We assume that the matrices are real, otherwise, it is more complicated.

We study the function $f(M)=-2trace(AB^TM)-x^TMy$ where $M\in O(n)$. Since $O(n)$ is a Lie group, the tangent space in $M$ to $O(n)$ is $TS=\{MH|H\text{ is skew-symmetric}\}$. Then $D_Mf:K\rightarrow -2trace(AB^TK)-x^TKy=-trace((2AB^T+yx^T)K)$ and we seek $M\in O(n)$ s.t., for every $K\in TS$, $D_Mf(K)=0$, that is, for every skew-symmetric $H$, $-trace((2AB^T+yx^T)MH)=0$. Let $U=2AB^T+yx^T$. Therefore $UM$ is orthogonal to $Skew-Sym$, that is $UM$ is symmetric or $UM=M^TU^T$. Generic orthogonal matrices $M$ are parametrized with the Cayley formula: $M=(I-Z)(I+Z)^{-1}$ where $Z$ is skew symmetric with no $-1$ eigenvalues.
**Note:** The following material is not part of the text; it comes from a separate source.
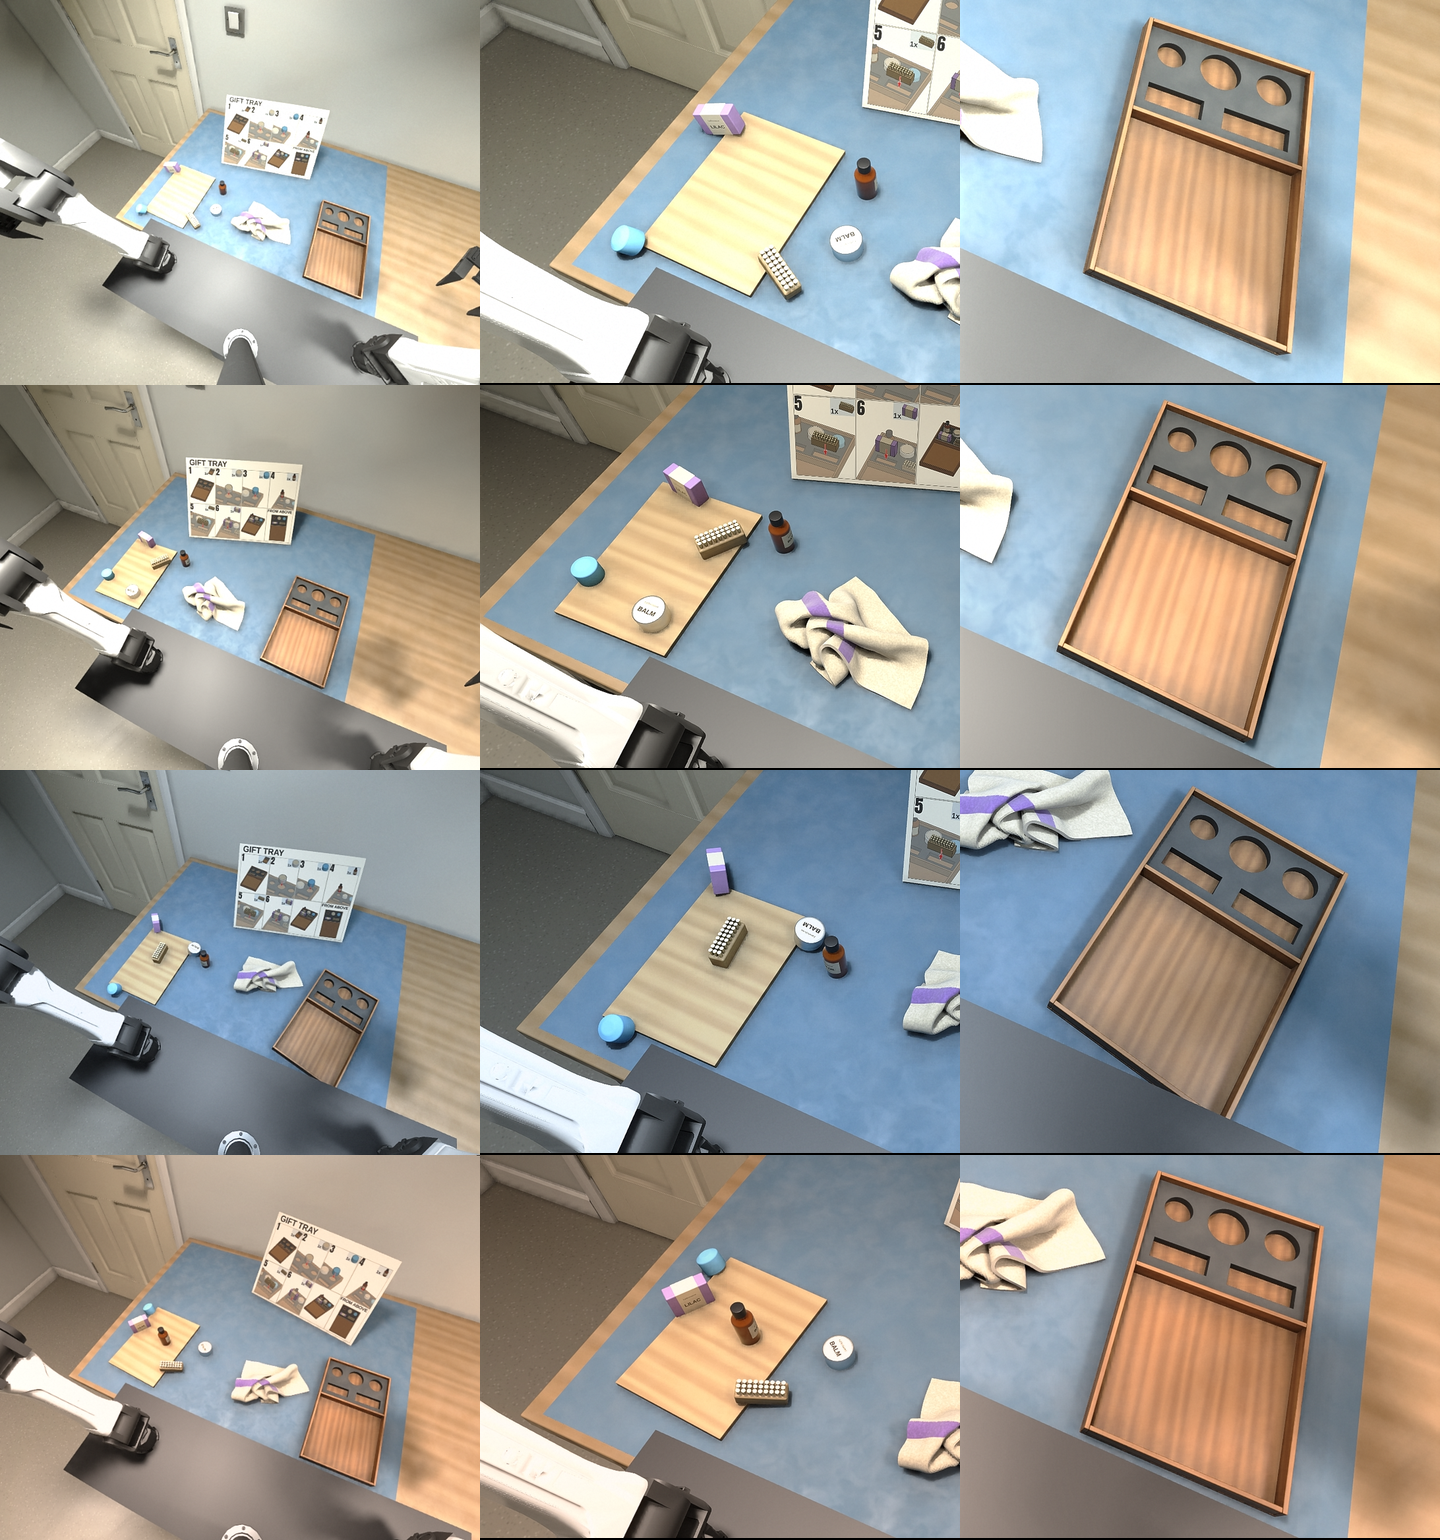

Our previous relation can be rewritten $U(I-Z)(I+Z)^{-1}=(I-Z)^{-1}(I+Z)U^T$. Finally, it remains to find the skew-symmetric matrices $Z$ s.t. $(I-Z)U(I-Z)$ is symmetric ; then we have $n(n-1)/2$ equations of degree $2$ in $n(n-1)/2$ unknowns.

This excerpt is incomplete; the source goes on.